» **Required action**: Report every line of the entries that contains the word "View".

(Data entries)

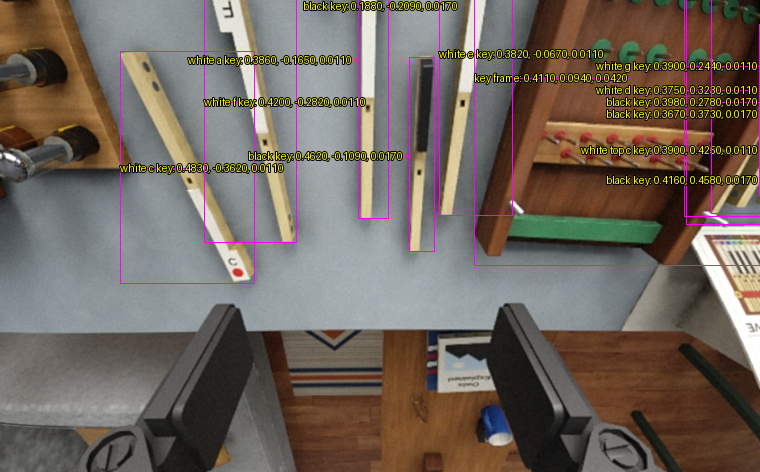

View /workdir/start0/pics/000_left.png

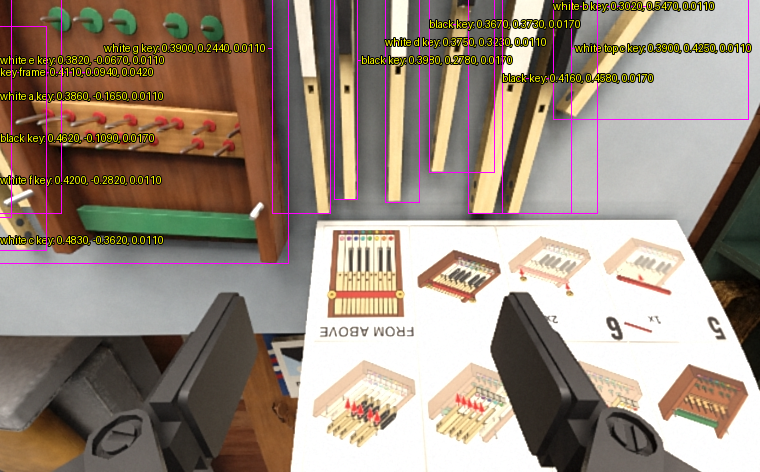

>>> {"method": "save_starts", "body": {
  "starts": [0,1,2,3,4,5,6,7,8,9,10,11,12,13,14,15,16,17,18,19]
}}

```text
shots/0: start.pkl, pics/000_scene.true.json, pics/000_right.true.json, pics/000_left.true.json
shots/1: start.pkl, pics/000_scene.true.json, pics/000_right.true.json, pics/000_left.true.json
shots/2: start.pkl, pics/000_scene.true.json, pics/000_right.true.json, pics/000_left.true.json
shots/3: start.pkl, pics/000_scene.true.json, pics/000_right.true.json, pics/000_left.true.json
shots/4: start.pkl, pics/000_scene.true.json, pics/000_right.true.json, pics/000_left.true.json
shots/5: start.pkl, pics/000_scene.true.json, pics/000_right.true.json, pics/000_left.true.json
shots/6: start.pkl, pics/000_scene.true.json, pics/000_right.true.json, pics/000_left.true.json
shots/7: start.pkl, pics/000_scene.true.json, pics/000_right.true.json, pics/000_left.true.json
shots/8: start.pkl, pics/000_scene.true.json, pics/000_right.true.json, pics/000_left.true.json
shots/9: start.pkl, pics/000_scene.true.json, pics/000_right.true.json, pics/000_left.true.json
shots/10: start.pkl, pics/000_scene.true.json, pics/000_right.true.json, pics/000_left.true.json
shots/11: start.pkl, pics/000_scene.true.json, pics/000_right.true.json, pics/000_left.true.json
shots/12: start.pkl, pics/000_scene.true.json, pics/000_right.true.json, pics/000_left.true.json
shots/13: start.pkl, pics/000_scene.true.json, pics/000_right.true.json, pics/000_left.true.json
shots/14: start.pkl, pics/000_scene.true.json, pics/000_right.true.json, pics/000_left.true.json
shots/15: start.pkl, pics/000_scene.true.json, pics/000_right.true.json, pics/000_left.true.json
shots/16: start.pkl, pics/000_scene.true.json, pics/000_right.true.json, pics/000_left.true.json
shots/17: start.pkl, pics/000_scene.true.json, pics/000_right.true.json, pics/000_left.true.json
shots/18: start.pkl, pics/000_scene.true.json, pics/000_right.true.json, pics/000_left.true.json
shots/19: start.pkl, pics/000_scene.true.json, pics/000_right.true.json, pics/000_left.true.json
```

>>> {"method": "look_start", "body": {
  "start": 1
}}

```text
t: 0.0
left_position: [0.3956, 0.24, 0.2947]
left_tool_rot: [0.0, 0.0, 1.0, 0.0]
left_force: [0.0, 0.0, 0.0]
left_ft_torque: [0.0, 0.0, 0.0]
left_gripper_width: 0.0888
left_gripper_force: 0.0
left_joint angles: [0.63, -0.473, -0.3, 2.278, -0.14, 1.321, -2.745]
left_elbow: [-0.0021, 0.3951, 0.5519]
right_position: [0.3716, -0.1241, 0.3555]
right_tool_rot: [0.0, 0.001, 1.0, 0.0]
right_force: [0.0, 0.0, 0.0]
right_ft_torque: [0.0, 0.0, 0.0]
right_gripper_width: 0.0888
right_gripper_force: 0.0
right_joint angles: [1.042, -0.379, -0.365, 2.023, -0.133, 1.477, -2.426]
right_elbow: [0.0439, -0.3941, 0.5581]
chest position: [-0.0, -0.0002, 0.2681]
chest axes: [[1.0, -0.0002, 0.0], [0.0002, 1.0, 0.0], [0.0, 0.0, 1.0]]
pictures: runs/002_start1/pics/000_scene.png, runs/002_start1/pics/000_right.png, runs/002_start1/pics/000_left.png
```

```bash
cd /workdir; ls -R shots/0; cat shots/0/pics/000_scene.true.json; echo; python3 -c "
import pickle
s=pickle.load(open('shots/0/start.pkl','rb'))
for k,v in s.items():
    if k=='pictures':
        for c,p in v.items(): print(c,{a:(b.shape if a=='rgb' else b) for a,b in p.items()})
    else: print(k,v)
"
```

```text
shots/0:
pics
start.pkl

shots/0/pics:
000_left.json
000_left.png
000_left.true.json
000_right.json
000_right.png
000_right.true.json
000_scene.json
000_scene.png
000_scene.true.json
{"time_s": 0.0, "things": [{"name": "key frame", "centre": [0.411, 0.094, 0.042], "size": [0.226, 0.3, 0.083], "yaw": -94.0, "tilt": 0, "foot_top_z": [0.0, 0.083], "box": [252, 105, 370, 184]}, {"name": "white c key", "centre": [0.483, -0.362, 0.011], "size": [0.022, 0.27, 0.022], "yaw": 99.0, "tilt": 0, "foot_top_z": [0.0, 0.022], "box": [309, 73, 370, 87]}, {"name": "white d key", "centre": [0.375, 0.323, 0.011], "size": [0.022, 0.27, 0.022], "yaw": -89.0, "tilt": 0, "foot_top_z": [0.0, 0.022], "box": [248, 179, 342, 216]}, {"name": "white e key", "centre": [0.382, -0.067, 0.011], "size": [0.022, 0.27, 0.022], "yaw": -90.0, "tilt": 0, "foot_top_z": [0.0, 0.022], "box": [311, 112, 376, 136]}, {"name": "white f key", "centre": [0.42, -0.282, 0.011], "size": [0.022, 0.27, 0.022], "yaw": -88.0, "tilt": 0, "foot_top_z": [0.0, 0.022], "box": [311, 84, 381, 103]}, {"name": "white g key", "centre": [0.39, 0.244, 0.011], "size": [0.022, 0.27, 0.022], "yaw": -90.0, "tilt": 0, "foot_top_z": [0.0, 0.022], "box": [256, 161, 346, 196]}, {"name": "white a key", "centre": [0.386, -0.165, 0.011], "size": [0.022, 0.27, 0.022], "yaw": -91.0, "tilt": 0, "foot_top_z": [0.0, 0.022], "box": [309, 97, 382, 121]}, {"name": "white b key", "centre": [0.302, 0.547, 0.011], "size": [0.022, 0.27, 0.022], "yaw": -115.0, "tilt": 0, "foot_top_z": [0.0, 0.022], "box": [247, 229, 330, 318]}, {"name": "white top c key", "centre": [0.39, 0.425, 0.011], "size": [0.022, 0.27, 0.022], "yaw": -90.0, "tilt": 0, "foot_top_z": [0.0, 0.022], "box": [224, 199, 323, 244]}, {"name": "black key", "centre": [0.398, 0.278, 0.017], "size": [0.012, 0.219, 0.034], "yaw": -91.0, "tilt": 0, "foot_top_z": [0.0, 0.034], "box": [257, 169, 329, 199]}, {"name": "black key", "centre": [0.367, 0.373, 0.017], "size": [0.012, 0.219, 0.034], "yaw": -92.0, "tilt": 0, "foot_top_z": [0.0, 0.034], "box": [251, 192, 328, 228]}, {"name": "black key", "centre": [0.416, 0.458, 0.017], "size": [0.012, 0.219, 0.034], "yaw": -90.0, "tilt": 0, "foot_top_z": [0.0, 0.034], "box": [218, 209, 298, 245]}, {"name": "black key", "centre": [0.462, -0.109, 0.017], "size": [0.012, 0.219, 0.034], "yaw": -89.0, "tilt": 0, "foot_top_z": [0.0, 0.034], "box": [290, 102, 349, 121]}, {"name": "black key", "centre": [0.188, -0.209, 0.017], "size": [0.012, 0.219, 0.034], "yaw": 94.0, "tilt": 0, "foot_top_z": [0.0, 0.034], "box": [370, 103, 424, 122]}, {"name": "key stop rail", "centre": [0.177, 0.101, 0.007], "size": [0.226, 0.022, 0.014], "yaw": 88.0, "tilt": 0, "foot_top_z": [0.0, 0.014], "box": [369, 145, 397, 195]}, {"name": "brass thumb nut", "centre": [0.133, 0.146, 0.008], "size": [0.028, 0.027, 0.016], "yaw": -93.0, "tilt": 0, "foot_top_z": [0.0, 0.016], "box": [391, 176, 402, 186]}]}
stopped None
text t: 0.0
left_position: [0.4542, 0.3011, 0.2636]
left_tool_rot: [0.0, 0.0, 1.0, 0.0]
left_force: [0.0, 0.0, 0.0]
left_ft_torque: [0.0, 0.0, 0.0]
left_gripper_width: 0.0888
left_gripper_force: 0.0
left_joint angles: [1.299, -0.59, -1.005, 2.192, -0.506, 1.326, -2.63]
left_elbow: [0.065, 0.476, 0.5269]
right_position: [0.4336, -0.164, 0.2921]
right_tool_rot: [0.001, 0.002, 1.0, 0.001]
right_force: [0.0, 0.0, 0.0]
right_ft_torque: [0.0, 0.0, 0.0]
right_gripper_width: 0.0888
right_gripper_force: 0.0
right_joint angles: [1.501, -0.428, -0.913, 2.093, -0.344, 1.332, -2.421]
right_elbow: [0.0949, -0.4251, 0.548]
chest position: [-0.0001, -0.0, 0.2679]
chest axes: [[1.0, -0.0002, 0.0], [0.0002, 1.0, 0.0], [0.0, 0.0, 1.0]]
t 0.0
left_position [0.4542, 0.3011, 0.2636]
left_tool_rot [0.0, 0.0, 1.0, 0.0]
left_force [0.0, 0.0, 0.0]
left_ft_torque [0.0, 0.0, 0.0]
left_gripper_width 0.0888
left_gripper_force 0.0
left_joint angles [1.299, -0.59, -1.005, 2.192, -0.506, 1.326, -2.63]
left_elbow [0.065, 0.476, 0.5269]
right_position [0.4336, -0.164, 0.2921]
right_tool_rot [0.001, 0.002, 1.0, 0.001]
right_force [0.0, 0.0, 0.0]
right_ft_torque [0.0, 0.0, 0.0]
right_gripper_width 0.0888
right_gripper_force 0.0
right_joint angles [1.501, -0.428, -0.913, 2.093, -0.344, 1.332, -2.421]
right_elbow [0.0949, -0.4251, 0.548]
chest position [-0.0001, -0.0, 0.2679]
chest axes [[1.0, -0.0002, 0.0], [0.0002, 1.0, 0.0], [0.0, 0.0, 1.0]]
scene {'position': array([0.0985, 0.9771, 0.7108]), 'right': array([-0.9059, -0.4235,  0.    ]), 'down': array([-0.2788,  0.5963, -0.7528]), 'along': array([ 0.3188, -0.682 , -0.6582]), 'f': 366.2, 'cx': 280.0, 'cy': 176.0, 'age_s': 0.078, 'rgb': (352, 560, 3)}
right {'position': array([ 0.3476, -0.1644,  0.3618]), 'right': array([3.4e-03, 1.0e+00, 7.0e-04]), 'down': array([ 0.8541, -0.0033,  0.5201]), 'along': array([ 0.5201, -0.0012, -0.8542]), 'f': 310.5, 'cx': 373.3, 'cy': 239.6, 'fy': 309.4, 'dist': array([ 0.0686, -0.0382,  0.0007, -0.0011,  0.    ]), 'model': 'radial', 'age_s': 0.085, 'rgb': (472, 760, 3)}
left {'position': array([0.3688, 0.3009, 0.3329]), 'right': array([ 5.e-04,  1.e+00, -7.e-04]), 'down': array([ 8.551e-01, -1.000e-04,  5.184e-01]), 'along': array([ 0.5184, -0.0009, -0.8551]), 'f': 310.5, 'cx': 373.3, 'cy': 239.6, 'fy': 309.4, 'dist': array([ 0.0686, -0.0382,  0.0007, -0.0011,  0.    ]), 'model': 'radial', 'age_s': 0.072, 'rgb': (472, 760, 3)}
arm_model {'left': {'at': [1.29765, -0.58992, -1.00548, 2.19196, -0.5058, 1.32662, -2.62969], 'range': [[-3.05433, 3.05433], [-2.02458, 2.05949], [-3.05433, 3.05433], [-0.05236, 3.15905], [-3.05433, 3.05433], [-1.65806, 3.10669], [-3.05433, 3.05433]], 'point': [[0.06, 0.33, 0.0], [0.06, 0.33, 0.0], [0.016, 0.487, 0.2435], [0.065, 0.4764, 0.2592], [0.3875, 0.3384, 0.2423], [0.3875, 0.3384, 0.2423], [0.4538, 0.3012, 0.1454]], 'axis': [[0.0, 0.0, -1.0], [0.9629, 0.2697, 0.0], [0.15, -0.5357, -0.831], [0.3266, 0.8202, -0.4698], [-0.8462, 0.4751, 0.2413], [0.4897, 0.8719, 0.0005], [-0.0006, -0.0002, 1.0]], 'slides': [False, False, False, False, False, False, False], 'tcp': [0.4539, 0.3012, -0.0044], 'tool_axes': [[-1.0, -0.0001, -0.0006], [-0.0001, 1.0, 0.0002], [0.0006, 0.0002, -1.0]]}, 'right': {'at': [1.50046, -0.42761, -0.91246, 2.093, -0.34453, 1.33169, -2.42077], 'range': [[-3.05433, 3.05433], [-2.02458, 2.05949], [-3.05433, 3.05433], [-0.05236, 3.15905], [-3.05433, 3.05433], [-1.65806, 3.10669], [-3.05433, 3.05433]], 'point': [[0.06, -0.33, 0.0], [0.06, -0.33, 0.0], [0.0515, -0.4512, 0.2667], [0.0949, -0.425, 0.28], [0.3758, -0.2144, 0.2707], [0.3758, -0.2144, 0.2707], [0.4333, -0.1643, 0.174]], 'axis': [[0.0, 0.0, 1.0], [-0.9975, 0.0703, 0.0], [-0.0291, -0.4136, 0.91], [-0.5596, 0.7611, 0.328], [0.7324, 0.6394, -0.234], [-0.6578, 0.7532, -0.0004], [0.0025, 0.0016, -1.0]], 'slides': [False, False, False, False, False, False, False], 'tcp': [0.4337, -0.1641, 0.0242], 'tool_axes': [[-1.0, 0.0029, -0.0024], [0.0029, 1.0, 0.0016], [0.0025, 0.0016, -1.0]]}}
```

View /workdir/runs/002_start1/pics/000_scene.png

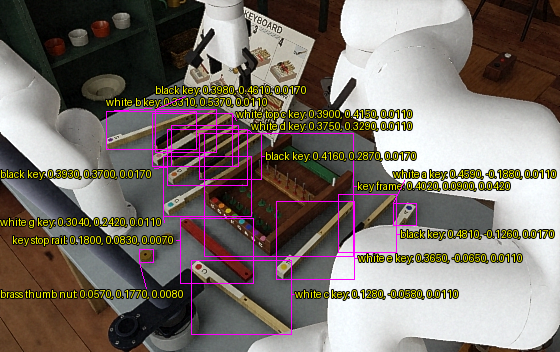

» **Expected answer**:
View /workdir/start0/pics/000_left.png
View /workdir/runs/002_start1/pics/000_scene.png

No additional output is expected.